“...
as vítimas eram sempre jovens de 14 a 16 anos, e os executores dos furtos
também tinham a mesma idade, a única diferença entre os jovens que roubavam e
os roubados é o muro social que divide o país.”
O livro conta a história dos
personagens Lúcio Ré, Aninha, Celso Capeta, Régis e Neguinho da Mancha na Mão.
Moradores da periferia paulistana, vivem os percalços da condição social que
tem, que resvalam em seus familiares e em todos a sua volta, que vivem nas
mesmas condições. Além disso, eles sabem e sentem o abismo que os separada
daqueles que tem melhores condições de vida.
De certo modo, o que move
tais personagens em suas ações é o ódio que sentem por viver nesse mundo
distanciado, renegados e colocados à margem. A forma que eles usam para
demonstrar o que passam e em busca de uma nova vida é por meio de prática de
ações delituosas. Assim é o ambiente em que os personagens vivem. O crime os
ronda, sem pudor.
A violência, a ganância, a
desconfiança, a ameaça, estão presentes na narrativa criada por Ferréz. Os
personagens, singulares em sua constituição, mas iguais em suas ações,
expressam a disseminação do ódio pela formação do ambiente. O ódio que se
revela como algo maior, quase um protesto pela situação financeira e toda as
questões sociais que os afligem. Assassinato, roubo, tráfico de drogas,
sequestro... a realidade de muitas periferias pelo Brasil afora.
“...
estava contaminado pelo ódio, imaginava suas mãos com sangue...”
Não só o ódio expressado
contra a sociedade e, sobretudo, contra a camada detentora de maior renda os
toma. O ódio também acaba por ser dissipado para ocupar espaço, o que cria uma
guerra entre alguns moradores do local. Cada um quer manter o seu espaço, sem
ser invadido por quem é tido como inimigo.
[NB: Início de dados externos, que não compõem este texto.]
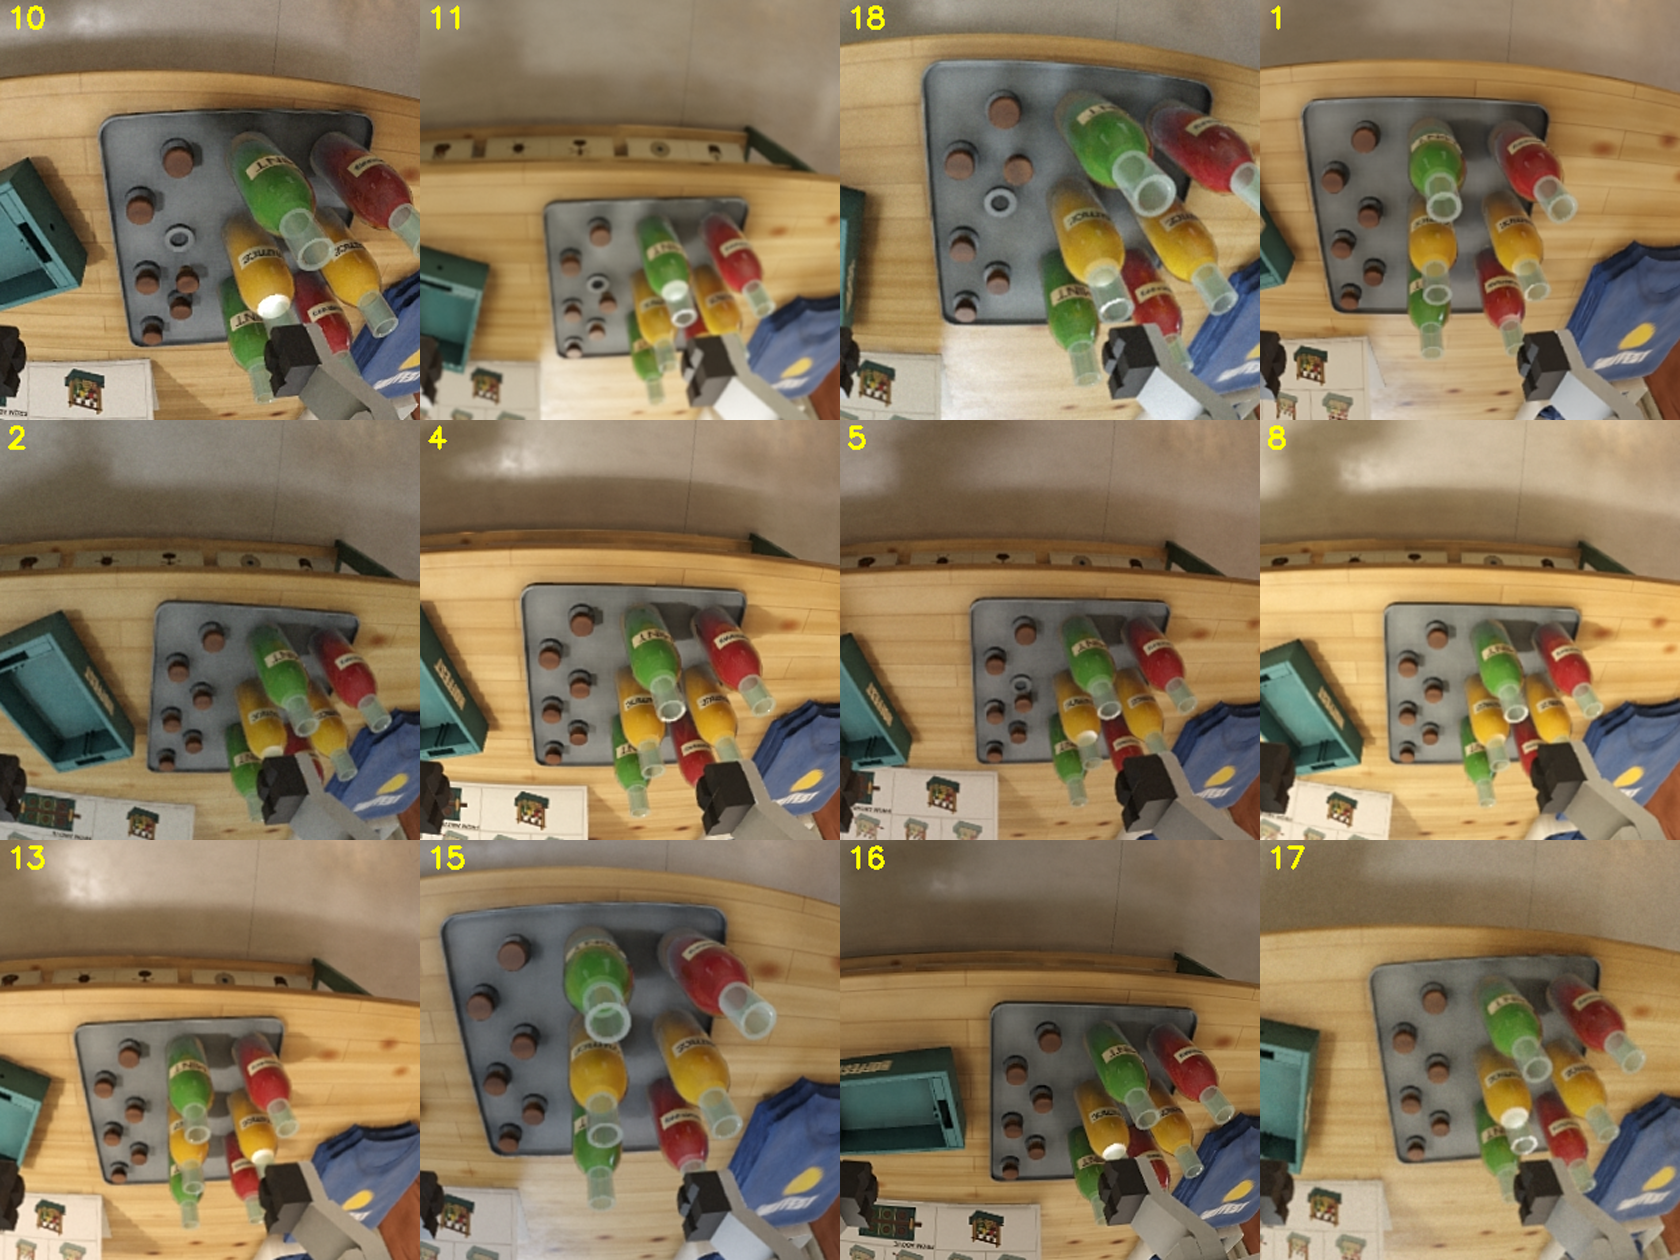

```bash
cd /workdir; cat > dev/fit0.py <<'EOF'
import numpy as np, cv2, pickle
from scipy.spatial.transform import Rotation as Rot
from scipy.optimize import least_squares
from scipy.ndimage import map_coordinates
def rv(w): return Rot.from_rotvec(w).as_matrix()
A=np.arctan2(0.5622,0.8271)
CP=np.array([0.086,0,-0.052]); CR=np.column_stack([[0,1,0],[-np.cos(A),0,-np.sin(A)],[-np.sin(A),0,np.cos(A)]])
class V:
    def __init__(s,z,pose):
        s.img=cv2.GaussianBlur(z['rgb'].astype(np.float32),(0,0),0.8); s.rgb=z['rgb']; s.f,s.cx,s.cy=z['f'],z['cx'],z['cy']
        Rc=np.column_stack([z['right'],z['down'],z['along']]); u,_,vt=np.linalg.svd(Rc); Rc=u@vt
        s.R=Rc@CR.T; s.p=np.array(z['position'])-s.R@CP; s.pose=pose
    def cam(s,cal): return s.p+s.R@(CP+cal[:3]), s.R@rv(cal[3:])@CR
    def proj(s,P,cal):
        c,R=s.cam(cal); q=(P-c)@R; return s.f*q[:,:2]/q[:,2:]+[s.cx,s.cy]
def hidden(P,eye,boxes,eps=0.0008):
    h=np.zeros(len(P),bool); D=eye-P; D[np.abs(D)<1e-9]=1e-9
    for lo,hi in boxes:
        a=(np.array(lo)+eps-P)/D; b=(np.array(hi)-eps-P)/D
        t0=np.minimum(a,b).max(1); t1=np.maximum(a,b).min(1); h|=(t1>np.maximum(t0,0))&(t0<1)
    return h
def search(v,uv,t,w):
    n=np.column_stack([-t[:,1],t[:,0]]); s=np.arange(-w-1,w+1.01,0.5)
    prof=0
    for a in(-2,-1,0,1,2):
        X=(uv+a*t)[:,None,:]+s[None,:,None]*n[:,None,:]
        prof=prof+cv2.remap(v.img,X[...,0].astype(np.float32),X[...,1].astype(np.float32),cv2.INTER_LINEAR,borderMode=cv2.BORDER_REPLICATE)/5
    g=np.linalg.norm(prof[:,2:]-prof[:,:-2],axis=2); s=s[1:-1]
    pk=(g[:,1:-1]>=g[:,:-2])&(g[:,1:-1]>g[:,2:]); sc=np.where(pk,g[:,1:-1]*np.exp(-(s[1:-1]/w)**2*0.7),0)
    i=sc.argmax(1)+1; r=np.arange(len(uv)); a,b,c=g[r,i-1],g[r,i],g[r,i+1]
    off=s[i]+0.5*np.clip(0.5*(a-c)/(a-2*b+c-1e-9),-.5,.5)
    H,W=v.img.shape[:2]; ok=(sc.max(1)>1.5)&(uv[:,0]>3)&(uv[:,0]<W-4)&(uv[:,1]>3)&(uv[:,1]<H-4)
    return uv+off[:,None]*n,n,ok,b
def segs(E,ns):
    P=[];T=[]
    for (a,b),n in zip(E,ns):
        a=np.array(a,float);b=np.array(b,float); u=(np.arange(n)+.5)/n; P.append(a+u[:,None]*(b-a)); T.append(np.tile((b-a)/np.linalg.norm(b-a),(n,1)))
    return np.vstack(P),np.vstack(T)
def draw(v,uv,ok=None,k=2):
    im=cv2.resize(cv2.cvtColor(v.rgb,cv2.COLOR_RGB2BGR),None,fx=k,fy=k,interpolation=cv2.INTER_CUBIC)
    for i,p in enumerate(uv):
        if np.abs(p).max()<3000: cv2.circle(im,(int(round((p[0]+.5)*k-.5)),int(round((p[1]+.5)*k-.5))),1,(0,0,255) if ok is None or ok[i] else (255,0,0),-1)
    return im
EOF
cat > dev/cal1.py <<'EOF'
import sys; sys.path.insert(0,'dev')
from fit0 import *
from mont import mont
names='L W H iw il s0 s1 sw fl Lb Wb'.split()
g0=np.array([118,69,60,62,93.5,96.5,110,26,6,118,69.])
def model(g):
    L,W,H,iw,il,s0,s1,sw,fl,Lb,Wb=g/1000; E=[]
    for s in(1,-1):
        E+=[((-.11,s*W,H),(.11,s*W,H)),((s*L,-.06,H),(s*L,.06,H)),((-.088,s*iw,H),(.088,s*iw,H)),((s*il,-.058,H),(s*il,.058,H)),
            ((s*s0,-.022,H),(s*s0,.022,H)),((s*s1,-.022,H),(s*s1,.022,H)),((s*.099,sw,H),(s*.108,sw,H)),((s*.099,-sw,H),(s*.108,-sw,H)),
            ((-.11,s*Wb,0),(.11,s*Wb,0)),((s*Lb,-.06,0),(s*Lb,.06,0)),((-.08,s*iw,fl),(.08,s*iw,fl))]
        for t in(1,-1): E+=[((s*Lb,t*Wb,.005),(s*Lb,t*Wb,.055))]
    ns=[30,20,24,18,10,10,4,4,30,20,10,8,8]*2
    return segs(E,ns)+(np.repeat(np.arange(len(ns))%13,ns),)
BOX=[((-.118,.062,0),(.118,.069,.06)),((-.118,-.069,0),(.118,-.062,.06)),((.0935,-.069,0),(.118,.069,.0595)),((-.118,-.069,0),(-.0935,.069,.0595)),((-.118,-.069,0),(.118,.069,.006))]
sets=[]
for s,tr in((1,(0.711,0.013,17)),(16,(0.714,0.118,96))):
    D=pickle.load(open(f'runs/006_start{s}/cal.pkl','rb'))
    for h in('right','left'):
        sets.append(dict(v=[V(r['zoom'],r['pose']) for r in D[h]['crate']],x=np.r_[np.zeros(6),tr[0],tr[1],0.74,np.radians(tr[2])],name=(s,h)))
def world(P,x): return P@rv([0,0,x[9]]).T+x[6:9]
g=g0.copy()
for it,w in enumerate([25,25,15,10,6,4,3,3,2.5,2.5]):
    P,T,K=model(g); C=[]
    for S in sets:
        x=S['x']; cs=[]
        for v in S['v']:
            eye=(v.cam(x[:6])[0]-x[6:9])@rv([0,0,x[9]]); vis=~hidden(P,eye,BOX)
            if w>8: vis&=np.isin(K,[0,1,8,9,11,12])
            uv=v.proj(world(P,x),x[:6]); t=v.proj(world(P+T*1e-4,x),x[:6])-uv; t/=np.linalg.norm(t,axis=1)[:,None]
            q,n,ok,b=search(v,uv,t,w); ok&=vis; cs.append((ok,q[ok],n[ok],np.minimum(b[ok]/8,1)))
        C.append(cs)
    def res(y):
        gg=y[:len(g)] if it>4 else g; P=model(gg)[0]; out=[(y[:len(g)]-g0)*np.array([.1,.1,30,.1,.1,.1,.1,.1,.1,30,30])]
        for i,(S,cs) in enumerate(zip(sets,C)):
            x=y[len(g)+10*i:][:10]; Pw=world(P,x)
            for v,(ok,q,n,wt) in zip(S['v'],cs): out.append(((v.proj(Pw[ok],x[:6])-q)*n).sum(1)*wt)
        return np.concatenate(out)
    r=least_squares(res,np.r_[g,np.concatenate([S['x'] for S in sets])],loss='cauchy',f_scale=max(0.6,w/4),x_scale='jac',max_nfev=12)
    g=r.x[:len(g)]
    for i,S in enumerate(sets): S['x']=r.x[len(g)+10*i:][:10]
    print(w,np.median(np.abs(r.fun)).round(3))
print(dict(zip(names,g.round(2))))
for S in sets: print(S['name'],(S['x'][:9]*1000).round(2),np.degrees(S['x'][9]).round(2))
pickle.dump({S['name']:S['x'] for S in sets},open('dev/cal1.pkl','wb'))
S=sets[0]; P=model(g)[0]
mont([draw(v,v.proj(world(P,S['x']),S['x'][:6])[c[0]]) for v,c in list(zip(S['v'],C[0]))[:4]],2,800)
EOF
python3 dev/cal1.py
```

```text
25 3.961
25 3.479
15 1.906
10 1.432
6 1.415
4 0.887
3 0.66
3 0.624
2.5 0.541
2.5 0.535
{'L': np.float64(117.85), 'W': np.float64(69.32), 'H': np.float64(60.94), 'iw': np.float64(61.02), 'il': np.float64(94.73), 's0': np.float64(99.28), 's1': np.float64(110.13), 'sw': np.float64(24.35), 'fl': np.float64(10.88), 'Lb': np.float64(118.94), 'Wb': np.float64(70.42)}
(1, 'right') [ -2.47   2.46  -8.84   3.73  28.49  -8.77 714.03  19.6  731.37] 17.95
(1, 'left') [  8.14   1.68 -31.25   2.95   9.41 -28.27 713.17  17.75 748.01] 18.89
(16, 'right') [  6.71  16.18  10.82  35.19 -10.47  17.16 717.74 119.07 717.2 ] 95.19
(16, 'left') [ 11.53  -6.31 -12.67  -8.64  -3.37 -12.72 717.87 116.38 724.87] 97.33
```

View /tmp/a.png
Logicamente, que os personagens
acabam ainda por aguentar as consequências de suas ações.
Os capítulos do livro vão
apresentando partes da história de cada um deles (Lúcio Ré, Aninha, Celso
Capeta, Régis e Neguinho Mancha na Mão). A vida deles se cruzam em dado
momento. Régis é o personagem que
acaba roubando (sem trocadilho) a cena e cresce na medida em que leitura avança
e que seu antagonismo com Modelo vai ganhando mais destaque na trama. A rivalidade
dos dois revela mais de Régis e rende boas ações no livro.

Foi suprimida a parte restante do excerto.